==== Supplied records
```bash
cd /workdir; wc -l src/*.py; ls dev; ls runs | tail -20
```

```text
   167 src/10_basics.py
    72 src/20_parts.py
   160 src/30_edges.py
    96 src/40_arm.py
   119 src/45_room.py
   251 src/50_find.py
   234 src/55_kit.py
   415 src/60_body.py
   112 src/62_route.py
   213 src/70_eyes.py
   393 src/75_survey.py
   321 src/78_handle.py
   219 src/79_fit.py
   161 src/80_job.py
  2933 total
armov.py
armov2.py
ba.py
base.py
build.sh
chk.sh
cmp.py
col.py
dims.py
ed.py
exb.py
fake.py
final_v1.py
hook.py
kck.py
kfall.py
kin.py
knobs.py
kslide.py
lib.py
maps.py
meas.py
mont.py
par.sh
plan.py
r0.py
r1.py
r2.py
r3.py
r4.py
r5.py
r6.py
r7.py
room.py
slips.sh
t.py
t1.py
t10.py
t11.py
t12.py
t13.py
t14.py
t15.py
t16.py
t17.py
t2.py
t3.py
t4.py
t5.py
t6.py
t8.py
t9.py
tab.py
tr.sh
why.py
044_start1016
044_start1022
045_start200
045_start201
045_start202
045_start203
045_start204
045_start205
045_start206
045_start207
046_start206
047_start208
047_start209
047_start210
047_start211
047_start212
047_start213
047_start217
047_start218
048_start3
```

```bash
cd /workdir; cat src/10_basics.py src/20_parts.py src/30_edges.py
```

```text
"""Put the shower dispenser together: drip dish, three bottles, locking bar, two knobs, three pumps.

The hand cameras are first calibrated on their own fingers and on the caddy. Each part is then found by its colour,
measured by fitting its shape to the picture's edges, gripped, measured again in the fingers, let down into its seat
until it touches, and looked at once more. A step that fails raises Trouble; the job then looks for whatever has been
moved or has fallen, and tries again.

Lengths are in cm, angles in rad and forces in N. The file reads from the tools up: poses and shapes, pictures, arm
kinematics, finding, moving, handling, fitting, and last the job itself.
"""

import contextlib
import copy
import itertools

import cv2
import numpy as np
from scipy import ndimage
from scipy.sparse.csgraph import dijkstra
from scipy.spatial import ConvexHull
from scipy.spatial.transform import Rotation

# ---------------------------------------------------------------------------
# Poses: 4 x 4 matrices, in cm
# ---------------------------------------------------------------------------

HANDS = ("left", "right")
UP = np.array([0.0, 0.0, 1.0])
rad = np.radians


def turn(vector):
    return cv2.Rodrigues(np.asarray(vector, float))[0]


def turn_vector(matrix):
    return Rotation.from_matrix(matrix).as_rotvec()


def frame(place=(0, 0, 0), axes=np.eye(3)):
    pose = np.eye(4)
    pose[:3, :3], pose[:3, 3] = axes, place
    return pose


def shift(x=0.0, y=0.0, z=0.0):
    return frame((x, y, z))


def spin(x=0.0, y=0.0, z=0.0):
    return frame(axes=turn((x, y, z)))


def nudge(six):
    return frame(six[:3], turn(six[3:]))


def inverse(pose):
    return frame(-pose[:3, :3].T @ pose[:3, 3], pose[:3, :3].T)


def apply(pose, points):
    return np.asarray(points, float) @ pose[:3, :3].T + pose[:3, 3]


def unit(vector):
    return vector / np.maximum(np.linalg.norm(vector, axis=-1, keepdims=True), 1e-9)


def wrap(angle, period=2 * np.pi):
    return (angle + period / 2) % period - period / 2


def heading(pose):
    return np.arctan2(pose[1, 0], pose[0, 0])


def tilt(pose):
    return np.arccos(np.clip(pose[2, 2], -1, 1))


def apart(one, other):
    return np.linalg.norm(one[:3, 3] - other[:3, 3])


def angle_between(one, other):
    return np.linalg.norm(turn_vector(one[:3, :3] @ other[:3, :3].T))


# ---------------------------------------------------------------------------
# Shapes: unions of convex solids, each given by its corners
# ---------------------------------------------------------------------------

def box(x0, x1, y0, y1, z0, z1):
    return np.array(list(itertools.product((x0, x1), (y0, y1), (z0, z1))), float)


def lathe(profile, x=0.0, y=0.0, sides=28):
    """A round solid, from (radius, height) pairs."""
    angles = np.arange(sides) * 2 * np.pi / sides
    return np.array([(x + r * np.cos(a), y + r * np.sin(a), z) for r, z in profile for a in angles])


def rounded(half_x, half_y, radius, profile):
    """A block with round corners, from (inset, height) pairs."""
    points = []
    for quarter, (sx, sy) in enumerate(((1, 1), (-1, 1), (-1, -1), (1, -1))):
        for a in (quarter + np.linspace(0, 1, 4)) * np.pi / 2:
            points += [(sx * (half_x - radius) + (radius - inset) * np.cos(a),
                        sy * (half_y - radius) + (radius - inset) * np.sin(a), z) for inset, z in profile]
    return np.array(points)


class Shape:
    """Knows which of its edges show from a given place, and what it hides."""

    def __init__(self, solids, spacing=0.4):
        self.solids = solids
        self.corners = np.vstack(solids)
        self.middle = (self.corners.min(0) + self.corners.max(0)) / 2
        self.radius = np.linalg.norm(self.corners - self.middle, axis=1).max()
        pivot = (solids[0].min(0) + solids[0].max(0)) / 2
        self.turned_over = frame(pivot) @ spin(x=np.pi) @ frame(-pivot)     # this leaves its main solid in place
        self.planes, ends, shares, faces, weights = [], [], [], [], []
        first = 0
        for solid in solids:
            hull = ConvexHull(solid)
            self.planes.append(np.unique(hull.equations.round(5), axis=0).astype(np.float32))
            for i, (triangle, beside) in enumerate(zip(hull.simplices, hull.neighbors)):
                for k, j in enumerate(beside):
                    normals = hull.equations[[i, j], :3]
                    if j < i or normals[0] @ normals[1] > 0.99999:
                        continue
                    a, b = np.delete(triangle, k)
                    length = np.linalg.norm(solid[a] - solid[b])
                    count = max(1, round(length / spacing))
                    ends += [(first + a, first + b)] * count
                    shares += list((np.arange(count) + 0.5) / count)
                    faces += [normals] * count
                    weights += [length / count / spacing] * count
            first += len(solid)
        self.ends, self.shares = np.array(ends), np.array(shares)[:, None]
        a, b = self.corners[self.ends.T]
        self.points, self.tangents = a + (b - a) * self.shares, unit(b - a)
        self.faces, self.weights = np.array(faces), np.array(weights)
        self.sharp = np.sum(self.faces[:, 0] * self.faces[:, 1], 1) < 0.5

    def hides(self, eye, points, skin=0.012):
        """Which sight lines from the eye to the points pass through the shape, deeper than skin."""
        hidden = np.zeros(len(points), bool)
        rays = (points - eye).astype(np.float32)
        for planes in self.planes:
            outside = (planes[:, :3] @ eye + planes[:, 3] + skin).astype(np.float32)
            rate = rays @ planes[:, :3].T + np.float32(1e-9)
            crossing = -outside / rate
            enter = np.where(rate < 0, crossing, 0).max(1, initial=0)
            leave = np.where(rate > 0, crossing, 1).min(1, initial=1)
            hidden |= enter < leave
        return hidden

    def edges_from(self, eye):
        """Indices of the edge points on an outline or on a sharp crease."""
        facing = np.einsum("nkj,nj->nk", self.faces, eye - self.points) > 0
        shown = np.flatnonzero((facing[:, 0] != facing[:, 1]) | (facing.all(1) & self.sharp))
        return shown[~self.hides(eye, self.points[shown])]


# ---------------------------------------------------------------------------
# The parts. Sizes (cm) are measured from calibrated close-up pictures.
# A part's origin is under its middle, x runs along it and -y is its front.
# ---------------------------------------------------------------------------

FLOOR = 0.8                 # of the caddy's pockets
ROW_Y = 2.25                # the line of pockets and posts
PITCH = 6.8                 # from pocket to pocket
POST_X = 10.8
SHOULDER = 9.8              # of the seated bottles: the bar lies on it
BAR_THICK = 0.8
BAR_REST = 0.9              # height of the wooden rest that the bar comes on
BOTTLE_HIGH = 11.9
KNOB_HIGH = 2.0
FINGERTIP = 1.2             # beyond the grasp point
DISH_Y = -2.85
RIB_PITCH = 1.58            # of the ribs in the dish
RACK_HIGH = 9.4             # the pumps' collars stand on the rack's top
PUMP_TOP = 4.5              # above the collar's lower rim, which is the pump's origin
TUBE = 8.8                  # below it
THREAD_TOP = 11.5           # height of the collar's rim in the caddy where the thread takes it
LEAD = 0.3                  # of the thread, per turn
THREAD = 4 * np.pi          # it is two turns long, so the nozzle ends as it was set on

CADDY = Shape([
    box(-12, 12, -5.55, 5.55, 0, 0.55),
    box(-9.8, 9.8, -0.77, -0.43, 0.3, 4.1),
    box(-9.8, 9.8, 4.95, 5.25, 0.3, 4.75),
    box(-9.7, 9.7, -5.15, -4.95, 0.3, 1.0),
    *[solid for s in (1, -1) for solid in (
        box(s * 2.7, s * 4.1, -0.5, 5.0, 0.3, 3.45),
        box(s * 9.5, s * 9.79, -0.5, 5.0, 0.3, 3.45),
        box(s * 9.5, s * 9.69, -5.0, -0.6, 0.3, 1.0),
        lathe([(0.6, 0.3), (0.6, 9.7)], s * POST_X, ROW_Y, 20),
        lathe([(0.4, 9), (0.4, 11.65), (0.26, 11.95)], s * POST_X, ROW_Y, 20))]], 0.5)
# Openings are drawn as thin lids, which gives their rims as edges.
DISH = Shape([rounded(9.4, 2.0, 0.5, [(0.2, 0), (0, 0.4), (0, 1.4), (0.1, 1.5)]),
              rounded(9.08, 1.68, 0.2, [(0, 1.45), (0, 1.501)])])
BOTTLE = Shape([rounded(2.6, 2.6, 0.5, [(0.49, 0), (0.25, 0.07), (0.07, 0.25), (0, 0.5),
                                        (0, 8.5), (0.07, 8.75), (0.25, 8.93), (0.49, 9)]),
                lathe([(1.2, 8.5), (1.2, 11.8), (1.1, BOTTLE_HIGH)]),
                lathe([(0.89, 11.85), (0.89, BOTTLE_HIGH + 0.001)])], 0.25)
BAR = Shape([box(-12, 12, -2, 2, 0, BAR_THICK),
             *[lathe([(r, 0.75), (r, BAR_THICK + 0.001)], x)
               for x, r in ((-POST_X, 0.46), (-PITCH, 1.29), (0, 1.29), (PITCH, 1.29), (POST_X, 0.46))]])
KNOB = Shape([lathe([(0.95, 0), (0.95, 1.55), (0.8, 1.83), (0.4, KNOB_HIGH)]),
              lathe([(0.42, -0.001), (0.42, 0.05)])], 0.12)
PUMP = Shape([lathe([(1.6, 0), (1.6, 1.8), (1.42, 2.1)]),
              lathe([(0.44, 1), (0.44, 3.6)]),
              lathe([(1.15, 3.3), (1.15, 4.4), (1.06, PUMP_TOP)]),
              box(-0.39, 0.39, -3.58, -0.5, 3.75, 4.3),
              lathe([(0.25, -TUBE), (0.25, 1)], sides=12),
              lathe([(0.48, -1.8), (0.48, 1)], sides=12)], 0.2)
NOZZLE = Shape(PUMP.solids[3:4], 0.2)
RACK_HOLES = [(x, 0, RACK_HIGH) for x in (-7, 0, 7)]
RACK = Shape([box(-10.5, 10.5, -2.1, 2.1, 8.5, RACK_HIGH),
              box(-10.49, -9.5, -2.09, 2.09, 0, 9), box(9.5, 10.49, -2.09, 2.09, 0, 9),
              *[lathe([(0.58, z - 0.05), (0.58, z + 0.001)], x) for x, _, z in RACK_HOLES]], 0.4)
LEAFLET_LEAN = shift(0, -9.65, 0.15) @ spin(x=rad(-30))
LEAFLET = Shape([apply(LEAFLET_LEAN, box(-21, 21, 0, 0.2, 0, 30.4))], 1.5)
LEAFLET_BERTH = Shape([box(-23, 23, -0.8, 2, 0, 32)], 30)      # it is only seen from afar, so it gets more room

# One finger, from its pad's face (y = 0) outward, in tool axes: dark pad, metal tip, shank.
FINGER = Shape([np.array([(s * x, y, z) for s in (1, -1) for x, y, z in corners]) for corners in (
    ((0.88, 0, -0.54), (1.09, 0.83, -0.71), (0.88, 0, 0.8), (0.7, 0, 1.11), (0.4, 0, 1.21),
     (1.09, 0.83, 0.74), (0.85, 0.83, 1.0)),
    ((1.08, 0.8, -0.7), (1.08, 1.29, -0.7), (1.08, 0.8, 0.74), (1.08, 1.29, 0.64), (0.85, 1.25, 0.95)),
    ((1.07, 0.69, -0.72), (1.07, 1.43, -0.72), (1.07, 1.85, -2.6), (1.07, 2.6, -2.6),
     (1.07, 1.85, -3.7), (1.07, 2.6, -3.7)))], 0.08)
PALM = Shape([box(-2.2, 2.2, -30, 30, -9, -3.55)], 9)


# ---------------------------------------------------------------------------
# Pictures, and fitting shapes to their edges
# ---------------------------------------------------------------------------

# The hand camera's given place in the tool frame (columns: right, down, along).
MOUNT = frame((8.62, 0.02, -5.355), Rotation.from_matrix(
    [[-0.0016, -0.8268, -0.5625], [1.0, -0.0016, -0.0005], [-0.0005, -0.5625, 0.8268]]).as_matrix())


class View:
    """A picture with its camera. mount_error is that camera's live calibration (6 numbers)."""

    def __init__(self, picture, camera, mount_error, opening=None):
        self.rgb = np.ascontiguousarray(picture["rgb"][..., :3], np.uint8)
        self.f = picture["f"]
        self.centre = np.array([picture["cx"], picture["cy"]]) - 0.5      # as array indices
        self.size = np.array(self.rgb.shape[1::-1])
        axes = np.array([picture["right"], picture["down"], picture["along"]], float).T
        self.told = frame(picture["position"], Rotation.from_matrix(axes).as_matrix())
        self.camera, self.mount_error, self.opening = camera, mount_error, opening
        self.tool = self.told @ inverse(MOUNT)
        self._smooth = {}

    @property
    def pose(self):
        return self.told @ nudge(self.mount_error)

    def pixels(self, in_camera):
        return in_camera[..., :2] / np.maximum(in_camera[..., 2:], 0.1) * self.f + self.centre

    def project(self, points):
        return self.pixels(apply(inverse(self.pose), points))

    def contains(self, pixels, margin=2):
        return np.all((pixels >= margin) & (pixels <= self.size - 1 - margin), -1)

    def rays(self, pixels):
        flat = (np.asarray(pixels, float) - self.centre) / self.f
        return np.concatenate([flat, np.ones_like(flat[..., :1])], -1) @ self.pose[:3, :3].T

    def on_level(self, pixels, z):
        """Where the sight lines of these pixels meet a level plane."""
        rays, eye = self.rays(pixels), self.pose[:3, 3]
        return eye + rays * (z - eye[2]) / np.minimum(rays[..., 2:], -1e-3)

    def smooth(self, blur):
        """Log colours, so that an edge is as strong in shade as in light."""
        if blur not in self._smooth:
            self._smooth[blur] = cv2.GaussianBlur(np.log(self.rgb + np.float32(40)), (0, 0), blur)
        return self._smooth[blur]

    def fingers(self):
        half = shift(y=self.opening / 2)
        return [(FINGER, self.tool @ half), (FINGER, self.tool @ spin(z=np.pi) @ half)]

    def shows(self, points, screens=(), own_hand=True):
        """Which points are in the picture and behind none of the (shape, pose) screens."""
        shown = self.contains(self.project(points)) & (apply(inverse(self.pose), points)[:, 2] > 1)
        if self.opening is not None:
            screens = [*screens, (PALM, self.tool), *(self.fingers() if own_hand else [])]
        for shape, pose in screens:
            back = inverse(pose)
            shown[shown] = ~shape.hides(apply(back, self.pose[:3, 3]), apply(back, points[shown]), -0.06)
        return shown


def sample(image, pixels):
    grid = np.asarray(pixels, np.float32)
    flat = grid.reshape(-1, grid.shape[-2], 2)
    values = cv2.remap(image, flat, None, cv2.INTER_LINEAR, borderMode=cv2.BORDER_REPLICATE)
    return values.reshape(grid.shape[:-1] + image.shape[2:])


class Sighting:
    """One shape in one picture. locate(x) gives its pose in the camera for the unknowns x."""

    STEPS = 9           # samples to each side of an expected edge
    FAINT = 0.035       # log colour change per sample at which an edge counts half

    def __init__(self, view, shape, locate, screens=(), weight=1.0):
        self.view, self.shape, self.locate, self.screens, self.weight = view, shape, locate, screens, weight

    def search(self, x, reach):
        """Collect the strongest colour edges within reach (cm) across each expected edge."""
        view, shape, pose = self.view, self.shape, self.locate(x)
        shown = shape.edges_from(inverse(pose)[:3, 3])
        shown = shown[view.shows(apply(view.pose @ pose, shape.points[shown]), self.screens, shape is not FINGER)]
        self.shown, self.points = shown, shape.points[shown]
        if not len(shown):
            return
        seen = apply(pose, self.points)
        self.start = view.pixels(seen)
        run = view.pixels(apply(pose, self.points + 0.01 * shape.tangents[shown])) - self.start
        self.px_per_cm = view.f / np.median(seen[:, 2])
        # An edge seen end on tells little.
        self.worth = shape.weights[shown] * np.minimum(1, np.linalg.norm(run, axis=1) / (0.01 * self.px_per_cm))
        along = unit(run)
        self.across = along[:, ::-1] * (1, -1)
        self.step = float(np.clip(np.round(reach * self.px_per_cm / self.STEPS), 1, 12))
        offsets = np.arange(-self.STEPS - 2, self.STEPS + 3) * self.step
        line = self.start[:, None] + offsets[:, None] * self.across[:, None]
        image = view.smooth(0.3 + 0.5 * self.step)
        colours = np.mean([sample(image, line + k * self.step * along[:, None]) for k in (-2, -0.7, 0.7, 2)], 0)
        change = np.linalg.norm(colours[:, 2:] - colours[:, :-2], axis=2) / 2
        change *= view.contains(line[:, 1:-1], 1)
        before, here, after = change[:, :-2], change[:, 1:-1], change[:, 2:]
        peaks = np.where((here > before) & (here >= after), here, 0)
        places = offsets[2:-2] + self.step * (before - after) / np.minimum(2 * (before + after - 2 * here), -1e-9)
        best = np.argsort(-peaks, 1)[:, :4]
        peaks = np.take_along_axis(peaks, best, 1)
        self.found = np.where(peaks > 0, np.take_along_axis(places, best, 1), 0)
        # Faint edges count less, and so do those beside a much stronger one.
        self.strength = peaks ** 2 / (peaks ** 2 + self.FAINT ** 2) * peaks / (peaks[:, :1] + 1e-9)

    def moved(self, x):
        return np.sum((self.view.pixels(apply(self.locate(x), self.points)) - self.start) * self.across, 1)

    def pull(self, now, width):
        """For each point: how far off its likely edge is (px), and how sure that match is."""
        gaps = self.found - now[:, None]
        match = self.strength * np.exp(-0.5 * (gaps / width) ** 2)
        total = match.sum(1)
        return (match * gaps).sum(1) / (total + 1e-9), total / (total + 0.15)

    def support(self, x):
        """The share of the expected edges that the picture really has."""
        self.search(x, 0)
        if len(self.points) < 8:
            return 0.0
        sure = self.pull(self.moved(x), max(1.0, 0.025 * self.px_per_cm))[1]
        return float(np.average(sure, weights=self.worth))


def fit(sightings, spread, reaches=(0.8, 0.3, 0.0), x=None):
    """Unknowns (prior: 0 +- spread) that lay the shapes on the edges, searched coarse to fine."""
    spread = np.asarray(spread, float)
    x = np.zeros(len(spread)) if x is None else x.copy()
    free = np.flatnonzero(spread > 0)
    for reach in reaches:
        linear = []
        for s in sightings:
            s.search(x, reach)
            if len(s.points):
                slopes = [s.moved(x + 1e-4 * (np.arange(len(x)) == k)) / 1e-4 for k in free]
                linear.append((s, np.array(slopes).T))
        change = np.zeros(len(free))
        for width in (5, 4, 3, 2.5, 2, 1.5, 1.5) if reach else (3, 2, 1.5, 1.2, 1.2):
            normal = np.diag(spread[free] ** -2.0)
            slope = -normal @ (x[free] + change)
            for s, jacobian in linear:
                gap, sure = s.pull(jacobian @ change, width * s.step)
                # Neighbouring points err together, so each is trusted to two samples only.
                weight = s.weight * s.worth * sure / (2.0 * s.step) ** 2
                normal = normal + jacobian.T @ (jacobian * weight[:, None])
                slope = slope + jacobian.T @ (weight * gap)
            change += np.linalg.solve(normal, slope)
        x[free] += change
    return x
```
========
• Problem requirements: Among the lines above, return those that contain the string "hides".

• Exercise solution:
    """Knows which of its edges show from a given place, and what it hides."""
    def hides(self, eye, points, skin=0.012):
        return shown[~self.hides(eye, self.points[shown])]
            shown[shown] = ~shape.hides(apply(back, self.pose[:3, 3]), apply(back, points[shown]), -0.06)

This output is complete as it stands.